I have tried passing the shell variables to a shell script via command line arguments.

Below is the command written inside the shell script.

LOG_DIRECTORY="${prodName}_${users}users"
mkdir -m 777 "${LOG_DIRECTORY}"

and m trying to run this as:

prodName='DD' users=50 ./StatCollection_DBServer.sh

The command is working fine and creating the directory as per my requirement. But the issue is I don't want to execute the shell script as mentioned below.

Instead, I want to run it like

DD 50 ./StatCollection_DBServer.sh

And the script variables should get the value from here only and the Directory that will be created will be as "DD_50users".

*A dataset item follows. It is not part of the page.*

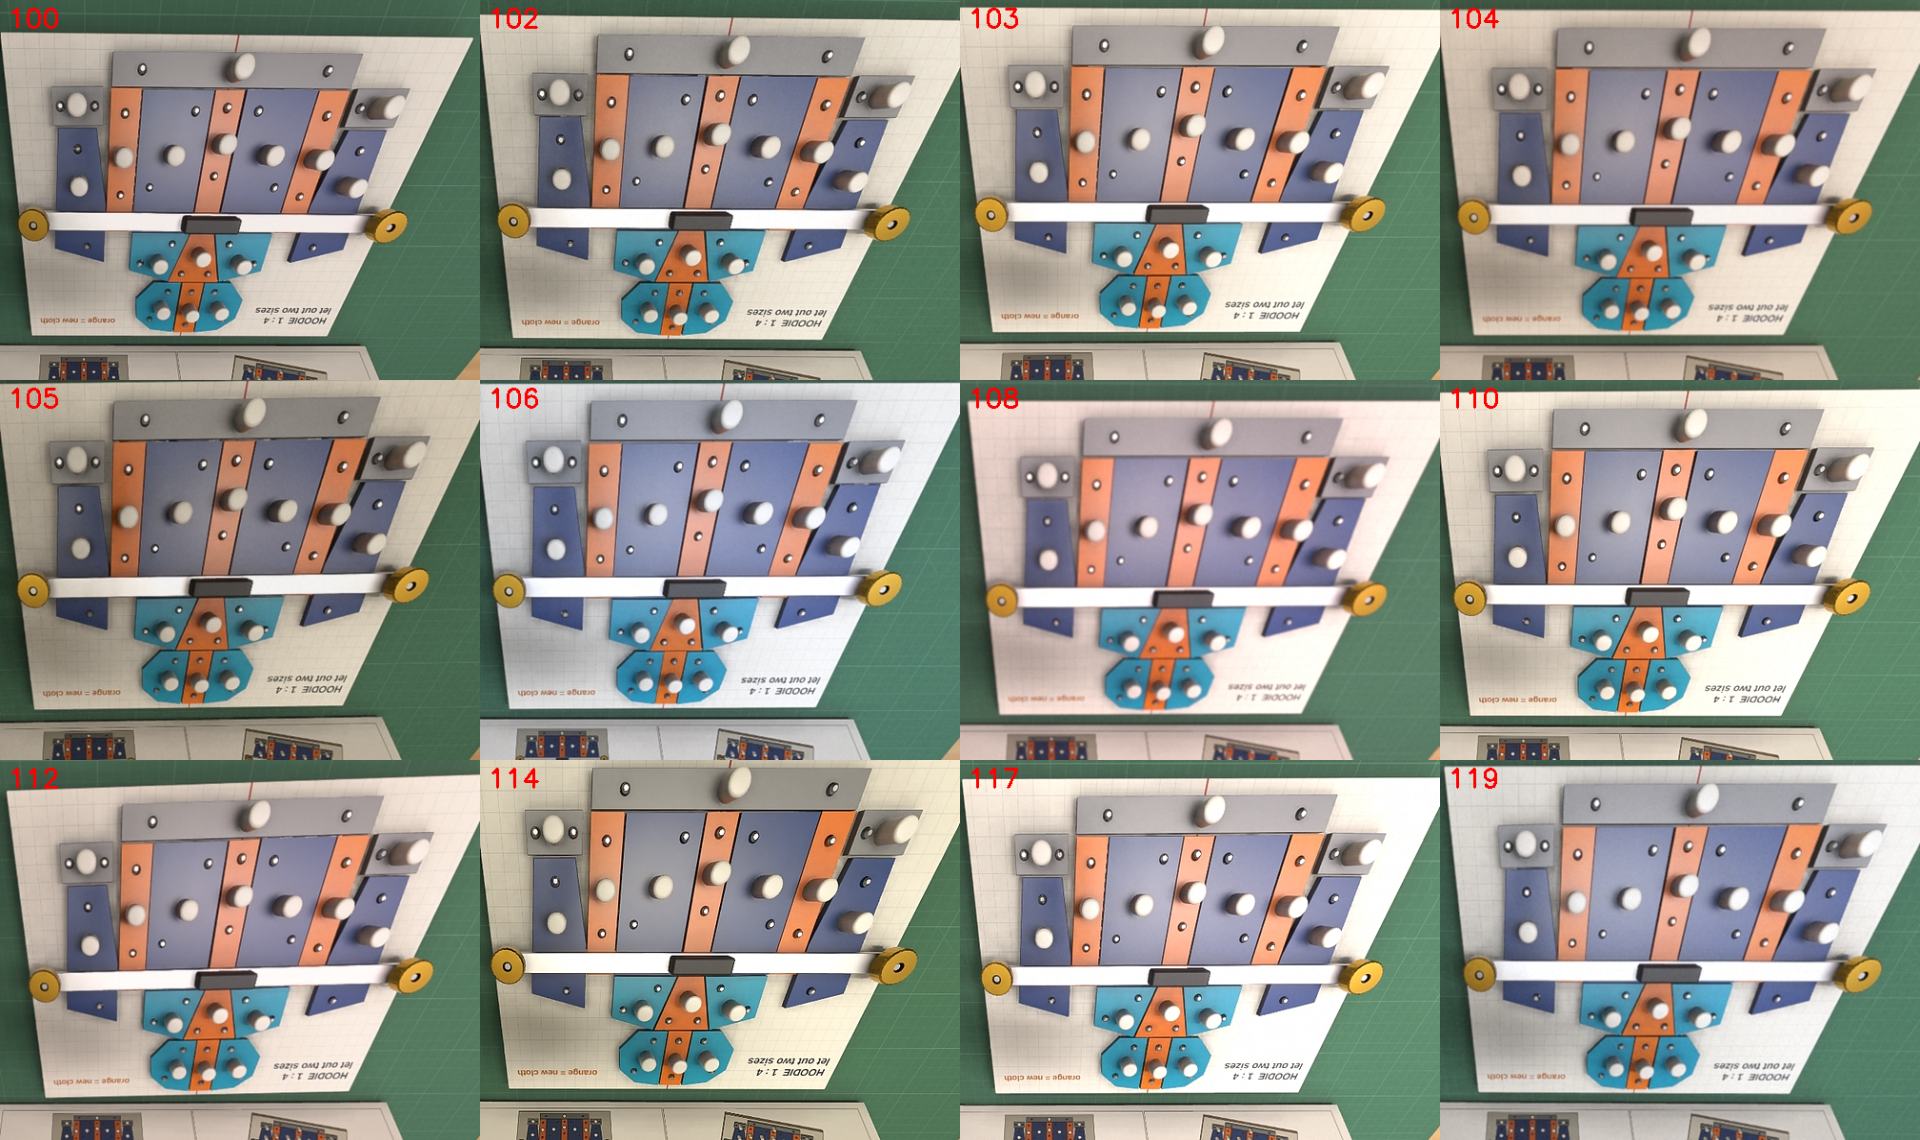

Any help on how to do this?

Thanks in advance.

Answer 1

Bash scripts take arguments after the call of the script not before so you need to call the script like this:

./StatCollection_DBServer.sh DD 50

inside the script, you can access the variables as $1 and $2 so the script could look like this:

#!/bin/bash
LOG_DIRECTORY="${1}_${2}users"
mkdir -m 777 "${LOG_DIRECTORY}"

I hope this helps...

Edit: Just a small explanation, what happened in your approach:

prodName='DD' users=50 ./StatCollection_DBServer.sh

In this case, you set the environment variables prodName and users before calling the script. That is why you were able to use these variables inside your code.

Answer 2

Simple call it like this: sh script.sh DD 50

This script will read the command line arguments:

prodName=$1
users=$2
LOG_DIRECTORY="${prodName}_${users}users"
mkdir -m 777 "$LOG_DIRECTORY"

Here $1 will contain the first argument and $2 will contain the second argument.

Answer 3

#!/bin/sh    
prodName=$1
users=$2
LOG_DIRECTORY="${prodName}_${users}users"
echo $LOG_DIRECTORY
mkdir -m 777 "$LOG_DIRECTORY"

and call it like this :

chmod +x script.sh
./script.sh DD 50